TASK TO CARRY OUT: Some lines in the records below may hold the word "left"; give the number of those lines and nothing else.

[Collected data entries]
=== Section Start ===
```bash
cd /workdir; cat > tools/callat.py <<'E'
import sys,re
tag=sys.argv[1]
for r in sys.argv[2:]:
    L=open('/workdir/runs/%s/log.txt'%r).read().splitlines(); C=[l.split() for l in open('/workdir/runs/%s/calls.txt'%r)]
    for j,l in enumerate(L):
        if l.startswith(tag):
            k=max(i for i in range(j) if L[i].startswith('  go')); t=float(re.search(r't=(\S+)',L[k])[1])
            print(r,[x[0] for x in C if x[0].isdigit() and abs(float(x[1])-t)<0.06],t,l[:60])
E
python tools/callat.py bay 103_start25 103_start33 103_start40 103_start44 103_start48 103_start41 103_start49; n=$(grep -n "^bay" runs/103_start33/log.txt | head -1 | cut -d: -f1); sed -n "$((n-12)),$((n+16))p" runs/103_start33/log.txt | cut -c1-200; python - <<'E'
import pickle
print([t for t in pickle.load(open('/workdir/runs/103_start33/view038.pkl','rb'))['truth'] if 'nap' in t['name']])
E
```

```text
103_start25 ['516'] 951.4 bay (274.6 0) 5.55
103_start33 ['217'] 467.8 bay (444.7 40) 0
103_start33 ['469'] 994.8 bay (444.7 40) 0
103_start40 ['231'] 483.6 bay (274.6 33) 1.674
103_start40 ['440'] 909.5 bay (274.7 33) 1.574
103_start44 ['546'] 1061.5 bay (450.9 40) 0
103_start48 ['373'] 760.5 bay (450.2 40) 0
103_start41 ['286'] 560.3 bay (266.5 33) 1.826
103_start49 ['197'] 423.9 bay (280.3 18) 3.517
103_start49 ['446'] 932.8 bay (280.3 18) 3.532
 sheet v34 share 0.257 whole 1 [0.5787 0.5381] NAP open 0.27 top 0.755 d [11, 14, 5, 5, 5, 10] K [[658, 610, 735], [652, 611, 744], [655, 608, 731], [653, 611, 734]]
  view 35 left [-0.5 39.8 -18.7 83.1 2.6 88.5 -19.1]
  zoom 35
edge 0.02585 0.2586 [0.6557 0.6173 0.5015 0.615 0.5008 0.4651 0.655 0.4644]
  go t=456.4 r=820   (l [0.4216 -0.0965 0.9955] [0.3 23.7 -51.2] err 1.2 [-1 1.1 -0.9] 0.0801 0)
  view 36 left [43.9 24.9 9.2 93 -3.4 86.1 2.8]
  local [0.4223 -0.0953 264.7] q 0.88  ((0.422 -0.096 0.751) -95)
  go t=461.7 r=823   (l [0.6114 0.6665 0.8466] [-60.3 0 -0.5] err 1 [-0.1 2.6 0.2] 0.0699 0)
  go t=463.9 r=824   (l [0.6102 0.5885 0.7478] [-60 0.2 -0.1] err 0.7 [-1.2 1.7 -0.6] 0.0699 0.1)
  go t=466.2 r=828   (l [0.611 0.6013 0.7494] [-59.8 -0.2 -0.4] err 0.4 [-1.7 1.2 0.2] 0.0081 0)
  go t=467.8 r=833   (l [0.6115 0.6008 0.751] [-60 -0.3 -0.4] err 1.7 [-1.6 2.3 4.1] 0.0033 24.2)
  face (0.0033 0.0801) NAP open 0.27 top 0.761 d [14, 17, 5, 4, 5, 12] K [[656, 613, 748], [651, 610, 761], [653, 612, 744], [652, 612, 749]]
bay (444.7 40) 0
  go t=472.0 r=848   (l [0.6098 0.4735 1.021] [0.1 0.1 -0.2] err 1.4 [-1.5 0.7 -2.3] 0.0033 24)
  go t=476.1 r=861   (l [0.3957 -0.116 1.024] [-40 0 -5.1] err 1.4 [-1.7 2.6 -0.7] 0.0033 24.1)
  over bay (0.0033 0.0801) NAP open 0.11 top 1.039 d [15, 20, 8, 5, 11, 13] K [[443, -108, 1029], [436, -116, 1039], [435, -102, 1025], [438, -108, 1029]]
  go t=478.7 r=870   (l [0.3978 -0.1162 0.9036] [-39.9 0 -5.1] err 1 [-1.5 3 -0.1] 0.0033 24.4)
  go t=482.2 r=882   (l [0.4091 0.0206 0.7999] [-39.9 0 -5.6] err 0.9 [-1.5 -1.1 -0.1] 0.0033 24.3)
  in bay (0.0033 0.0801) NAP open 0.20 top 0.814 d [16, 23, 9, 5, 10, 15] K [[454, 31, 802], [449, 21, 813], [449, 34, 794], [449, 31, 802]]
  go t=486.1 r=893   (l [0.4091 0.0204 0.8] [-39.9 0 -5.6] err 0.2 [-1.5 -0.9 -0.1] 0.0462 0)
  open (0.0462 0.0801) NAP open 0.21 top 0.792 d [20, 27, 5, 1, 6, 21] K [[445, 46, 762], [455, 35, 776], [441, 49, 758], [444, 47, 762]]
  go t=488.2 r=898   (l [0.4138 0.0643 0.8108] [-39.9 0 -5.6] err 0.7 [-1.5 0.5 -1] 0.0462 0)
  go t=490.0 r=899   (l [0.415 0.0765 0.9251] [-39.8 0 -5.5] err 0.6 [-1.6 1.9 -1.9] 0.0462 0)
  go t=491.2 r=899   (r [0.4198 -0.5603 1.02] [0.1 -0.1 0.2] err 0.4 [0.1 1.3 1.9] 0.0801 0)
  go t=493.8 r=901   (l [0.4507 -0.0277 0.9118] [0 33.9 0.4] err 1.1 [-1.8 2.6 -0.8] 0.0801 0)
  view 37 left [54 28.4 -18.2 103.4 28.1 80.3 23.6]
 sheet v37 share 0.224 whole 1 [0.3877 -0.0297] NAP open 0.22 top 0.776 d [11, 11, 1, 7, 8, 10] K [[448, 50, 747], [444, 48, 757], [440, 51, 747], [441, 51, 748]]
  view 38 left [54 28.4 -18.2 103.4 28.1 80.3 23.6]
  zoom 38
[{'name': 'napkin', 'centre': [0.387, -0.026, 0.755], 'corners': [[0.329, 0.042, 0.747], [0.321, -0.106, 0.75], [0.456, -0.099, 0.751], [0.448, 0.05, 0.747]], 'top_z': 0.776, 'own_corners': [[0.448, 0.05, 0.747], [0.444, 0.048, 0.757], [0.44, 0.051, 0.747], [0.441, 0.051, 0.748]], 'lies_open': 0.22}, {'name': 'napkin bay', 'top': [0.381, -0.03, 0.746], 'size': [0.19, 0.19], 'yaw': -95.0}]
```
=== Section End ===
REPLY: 4